Patty couldn’t remember why she hadn’t screamed. She had to admit that, in hindsight, it seemed bizarrely agreeable of her.

“I fought, though.”

“Yes, but you’re a top-tier student athlete. Shortstops get scratched and bruised all the time, don’t they? On the arms? On the thighs?”

“Did you tell Mr. Post I’m a virgin? I mean, was?”

“I didn’t consider that any of his business.”

“Maybe you should call him back and tell him that.”

“Look,” her dad said. “Honey. I know it’s horrendously unfair. I feel terrible for you. But sometimes the best thing is just to learn your lesson and make sure you never get in the same position again. To say to yourself, ‘I made a mistake, and I had some bad luck,’ and then let it. Let it, ah. Let it drop.”

He turned the ignition halfway, so that the panel lights came on. He kept his hand on the key.

“But he committed a crime,” Patty said.

“Yes, but better to, uh. Life’s not always fair, Pattycakes. Mr. Post said he thought Ethan might be willing to apologize for not being more gentlemanly, but. Well. Would you like that?”

“No.”

“I didn’t think so.”

“Coach Nagel says I should go to the police.”

“Coach Nagel should stick to her dribbling,” her dad said.

“Softball,” Patty said. “It’s softball season now.”

“Unless you want to spend your entire senior year being publicly humiliated.”

“Basketball is in the winter.
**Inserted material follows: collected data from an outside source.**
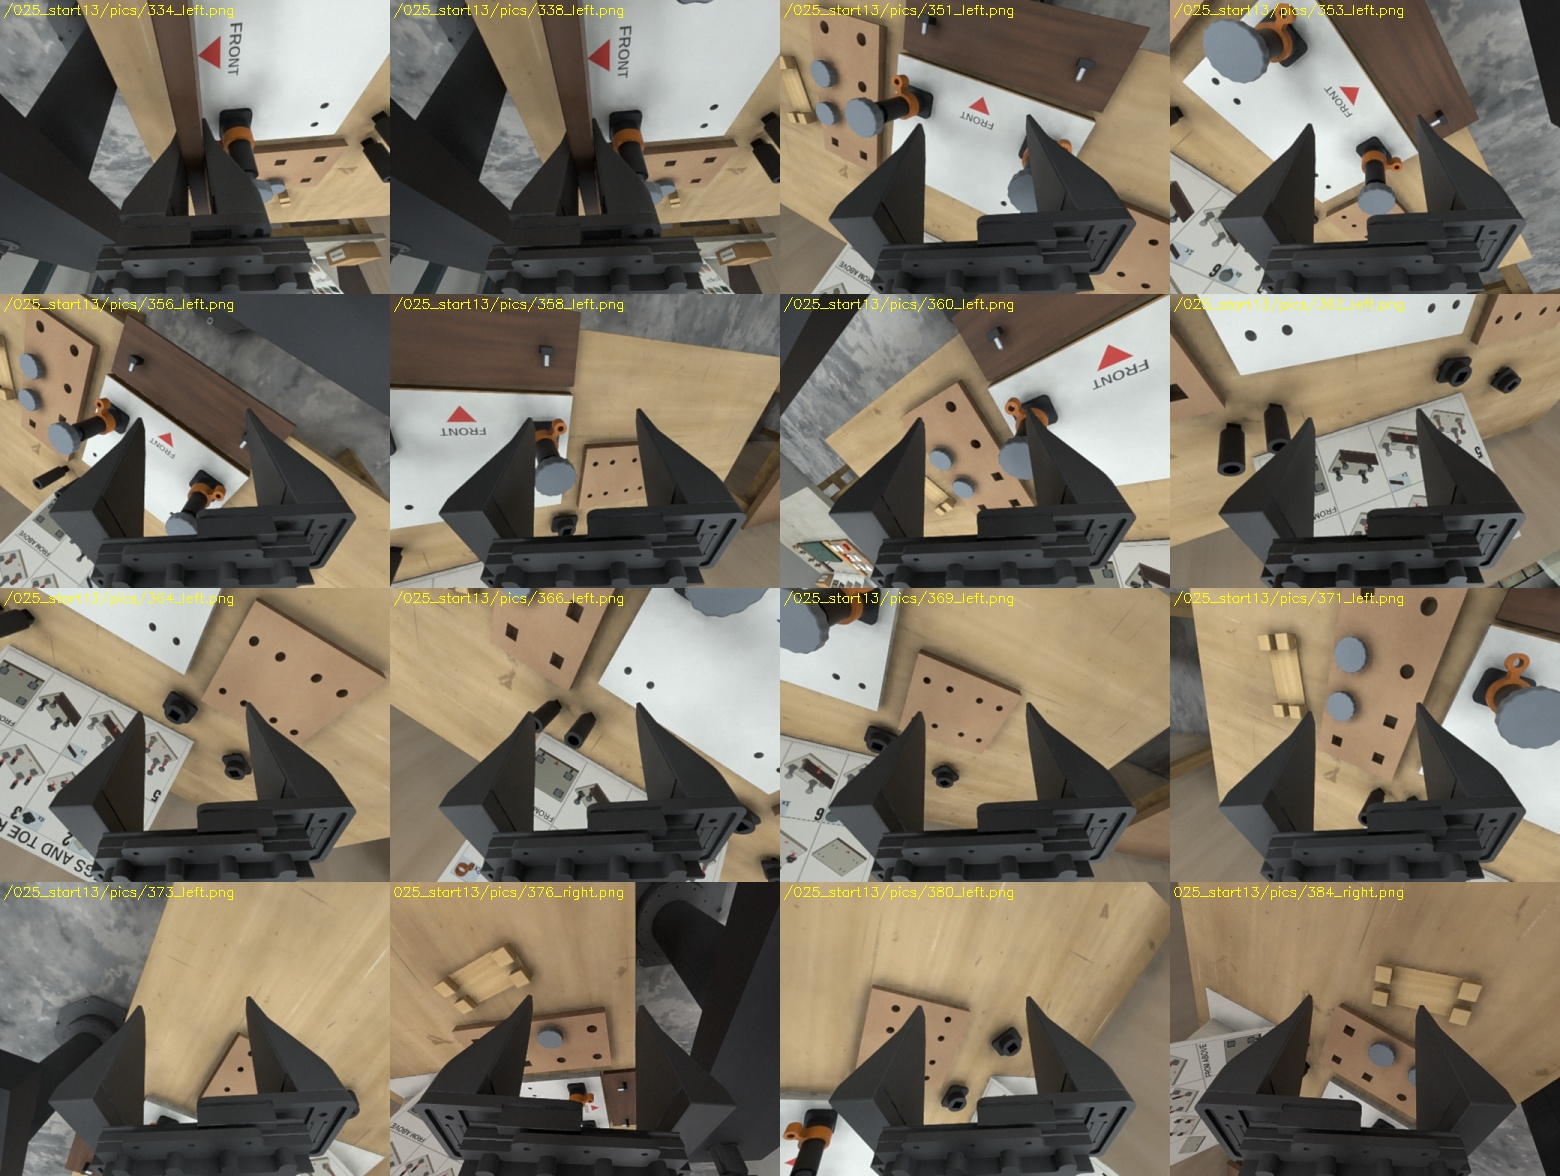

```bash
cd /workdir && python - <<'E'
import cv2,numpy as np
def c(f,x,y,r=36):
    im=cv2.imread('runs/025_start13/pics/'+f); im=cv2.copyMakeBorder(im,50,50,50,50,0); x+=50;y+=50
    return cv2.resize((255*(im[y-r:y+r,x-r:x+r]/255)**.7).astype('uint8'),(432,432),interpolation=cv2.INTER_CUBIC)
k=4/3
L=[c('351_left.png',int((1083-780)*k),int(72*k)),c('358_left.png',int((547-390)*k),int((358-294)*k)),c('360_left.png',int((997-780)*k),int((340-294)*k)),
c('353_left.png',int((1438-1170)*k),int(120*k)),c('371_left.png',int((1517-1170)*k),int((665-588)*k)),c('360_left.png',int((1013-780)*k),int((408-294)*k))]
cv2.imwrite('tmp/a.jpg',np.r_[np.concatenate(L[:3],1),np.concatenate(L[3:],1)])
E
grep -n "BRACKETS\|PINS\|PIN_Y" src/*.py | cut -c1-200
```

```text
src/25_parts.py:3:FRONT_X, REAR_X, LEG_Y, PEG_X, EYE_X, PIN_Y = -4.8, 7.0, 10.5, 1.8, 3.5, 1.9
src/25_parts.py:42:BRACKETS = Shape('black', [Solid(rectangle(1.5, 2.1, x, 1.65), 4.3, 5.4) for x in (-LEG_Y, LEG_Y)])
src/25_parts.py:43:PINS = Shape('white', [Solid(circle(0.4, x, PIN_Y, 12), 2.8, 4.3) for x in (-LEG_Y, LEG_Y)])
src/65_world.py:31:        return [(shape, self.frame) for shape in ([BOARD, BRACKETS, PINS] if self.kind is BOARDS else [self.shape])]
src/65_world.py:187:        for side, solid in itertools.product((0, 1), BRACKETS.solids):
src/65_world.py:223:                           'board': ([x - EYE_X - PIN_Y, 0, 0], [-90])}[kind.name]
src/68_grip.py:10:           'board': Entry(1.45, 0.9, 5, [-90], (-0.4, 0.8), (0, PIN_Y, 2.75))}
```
Softball is in the spring, when the weather’s warmer?”

“I’m asking you: is that really how you want to spend your senior year?”

“Coach Carver is basketball,” Patty said. “Coach Nagel is softball. Are you getting this?”

Her dad started the engine.

As a senior, instead of being publicly humiliated, Patty became a real player, not just a talent. She all but resided in the field house. She got a three-game basketball suspension for putting a shoulder in the back of a New Rochelle forward who’d elbowed Patty’s teammate Stephanie, and she still broke every school record she’d set the previous year, plus nearly broke the scoring record. Augmenting her reliable perimeter shooting was a growing taste for driving to the basket. She was no longer on speaking terms with physical pain.

In the spring, when the local state assemblyman stepped down after long service and the party leadership chose Patty’s mother to run as his replacement, the Posts offered to co-host a fund-raiser in the green luxury of their back yard. Joyce sought Patty’s permission before she accepted the offer, saying she wouldn’t do anything that Patty wasn’t comfortable with, but Patty was beyond caring what Joyce did, and told her so. When the candidate’s family stood for the obligatory family photo, no grief was given to Patty for absenting herself. Her look of bitterness would not have helped Joyce’s cause.